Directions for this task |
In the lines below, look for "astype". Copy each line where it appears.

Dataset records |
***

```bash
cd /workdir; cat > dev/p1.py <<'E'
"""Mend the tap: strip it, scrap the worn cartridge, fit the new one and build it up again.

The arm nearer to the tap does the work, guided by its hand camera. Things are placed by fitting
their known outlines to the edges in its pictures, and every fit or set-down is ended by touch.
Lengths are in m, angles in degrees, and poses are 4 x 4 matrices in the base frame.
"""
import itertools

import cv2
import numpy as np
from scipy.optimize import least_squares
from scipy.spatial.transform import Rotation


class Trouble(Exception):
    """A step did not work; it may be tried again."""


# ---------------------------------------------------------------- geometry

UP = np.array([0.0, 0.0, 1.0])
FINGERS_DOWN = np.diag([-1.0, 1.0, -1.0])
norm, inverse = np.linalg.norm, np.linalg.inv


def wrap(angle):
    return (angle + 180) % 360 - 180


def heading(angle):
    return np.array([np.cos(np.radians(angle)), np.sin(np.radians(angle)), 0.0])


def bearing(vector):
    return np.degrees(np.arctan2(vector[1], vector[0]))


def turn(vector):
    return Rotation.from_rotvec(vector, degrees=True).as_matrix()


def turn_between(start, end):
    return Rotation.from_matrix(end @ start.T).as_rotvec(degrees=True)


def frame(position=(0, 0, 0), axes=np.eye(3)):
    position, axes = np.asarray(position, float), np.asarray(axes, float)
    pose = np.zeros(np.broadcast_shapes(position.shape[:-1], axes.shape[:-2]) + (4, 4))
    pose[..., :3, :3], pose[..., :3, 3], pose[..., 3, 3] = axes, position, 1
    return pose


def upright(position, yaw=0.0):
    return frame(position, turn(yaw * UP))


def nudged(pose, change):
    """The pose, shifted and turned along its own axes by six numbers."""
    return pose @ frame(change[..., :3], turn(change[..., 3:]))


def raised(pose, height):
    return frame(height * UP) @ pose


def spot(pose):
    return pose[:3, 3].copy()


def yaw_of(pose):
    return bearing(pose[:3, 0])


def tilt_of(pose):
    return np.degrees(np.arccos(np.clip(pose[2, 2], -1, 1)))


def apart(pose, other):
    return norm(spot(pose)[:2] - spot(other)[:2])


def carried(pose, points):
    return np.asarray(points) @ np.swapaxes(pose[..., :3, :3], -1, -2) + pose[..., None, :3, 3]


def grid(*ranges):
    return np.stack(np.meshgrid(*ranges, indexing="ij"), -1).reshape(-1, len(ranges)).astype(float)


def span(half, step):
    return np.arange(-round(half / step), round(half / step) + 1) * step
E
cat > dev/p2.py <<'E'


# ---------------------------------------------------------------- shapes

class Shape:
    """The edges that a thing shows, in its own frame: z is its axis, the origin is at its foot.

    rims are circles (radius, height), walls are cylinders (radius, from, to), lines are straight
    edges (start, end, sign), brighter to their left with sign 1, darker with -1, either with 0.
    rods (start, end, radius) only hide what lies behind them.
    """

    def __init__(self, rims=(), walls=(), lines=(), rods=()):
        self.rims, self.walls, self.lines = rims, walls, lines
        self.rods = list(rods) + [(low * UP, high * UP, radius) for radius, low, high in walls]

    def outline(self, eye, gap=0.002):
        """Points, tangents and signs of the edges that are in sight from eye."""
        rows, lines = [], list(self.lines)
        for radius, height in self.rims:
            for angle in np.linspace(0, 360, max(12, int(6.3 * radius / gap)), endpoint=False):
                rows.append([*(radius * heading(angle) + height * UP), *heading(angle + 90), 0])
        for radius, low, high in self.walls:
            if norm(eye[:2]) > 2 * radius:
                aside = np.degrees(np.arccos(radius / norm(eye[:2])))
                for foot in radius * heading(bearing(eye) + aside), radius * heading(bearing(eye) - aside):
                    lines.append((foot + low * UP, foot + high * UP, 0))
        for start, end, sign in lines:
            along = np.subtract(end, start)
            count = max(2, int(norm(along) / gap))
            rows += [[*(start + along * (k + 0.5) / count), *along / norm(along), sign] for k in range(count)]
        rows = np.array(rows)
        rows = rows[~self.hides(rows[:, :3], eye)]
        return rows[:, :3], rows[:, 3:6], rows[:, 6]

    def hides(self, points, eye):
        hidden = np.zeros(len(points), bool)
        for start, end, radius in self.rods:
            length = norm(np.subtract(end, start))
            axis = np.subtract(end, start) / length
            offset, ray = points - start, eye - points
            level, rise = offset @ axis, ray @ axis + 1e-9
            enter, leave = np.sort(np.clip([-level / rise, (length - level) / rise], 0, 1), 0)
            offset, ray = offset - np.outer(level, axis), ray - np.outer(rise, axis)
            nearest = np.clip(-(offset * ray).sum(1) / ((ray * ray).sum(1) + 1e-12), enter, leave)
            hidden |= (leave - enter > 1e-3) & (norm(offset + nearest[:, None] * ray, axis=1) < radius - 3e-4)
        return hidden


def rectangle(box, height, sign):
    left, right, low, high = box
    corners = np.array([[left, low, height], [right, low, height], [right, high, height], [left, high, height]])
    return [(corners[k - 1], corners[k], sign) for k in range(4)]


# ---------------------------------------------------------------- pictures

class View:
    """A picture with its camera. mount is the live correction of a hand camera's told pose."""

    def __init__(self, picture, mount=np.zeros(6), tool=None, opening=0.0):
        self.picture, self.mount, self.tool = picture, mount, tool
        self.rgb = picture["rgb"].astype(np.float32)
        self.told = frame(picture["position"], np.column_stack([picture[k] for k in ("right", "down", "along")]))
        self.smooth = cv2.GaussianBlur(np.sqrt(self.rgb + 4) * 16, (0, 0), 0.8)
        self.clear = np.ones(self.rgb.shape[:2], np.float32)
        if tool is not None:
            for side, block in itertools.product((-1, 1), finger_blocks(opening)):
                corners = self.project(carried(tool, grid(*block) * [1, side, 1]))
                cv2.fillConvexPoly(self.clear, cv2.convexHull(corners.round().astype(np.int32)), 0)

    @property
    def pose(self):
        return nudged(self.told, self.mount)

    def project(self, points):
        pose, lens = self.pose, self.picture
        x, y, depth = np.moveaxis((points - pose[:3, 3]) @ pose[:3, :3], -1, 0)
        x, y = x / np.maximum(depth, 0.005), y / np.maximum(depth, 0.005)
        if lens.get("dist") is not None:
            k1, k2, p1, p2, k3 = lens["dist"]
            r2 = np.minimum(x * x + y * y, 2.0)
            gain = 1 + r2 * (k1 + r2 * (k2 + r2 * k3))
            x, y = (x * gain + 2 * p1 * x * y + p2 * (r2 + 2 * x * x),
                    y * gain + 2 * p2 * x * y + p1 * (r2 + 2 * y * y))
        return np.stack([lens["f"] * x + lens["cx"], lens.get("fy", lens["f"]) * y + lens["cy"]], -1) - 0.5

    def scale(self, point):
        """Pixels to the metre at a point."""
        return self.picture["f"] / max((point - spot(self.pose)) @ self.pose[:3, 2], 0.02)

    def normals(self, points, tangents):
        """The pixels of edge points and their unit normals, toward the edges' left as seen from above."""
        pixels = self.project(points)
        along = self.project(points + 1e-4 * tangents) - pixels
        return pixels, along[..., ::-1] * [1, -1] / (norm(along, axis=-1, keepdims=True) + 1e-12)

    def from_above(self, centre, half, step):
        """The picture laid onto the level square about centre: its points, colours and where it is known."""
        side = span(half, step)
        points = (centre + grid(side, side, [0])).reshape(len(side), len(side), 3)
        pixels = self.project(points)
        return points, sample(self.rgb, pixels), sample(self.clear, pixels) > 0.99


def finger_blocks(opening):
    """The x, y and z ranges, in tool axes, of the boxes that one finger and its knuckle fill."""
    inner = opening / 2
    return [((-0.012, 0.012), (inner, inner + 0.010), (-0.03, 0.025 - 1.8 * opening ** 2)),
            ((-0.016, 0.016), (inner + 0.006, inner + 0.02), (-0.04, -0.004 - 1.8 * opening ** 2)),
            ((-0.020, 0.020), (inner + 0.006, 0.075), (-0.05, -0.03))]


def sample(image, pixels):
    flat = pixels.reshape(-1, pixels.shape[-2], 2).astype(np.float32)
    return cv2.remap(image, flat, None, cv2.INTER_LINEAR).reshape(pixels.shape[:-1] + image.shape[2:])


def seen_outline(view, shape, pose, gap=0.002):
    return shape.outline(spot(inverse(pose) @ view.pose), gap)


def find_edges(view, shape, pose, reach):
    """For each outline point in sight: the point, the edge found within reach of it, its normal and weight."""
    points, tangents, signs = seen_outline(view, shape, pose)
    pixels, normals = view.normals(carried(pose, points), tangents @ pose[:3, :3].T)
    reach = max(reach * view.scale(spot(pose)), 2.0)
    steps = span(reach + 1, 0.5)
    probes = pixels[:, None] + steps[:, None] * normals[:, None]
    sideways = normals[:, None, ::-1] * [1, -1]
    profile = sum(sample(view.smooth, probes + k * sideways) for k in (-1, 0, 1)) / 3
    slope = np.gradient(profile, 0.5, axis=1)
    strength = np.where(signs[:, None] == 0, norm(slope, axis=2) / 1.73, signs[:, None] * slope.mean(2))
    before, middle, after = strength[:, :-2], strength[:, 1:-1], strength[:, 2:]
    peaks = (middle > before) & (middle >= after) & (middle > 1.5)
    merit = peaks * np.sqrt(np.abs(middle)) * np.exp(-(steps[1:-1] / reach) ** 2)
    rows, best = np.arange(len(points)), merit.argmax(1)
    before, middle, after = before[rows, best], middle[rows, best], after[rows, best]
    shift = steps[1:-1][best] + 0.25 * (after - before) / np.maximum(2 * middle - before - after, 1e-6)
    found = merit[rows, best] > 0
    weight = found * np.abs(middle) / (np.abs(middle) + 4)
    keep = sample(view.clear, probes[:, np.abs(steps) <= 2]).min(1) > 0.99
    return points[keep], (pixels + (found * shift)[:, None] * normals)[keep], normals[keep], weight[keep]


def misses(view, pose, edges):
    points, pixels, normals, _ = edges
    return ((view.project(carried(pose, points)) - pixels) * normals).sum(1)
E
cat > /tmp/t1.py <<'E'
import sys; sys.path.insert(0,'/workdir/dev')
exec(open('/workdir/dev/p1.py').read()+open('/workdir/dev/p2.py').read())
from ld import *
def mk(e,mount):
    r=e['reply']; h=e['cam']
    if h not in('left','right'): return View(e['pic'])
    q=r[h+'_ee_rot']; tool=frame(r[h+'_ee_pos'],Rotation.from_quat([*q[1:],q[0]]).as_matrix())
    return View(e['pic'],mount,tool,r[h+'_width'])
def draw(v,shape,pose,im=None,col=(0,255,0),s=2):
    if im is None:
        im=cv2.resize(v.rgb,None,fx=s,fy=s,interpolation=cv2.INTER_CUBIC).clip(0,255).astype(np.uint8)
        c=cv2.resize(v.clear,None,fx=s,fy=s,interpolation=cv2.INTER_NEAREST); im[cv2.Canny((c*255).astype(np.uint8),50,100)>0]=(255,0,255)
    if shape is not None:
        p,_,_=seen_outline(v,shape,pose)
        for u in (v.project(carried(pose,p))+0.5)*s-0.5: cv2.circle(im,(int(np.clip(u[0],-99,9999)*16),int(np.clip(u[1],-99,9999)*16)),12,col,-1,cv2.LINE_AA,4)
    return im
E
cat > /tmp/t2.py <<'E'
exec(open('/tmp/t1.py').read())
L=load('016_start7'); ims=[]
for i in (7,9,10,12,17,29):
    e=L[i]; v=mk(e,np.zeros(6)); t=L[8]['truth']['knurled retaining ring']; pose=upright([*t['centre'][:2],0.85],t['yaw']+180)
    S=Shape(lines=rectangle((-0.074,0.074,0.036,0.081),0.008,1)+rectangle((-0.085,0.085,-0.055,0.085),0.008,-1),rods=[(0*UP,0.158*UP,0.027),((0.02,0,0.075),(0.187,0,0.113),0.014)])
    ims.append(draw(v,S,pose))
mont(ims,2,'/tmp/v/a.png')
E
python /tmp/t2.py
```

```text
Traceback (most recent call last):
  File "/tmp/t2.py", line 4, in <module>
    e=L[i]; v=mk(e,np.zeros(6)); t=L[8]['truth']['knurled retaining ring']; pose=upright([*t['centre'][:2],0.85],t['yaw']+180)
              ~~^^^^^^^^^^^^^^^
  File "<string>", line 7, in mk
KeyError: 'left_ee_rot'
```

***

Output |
    return np.stack(np.meshgrid(*ranges, indexing="ij"), -1).reshape(-1, len(ranges)).astype(float)
        self.rgb = picture["rgb"].astype(np.float32)
                cv2.fillConvexPoly(self.clear, cv2.convexHull(corners.round().astype(np.int32)), 0)
    flat = pixels.reshape(-1, pixels.shape[-2], 2).astype(np.float32)
        im=cv2.resize(v.rgb,None,fx=s,fy=s,interpolation=cv2.INTER_CUBIC).clip(0,255).astype(np.uint8)
        c=cv2.resize(v.clear,None,fx=s,fy=s,interpolation=cv2.INTER_NEAREST); im[cv2.Canny((c*255).astype(np.uint8),50,100)>0]=(255,0,255)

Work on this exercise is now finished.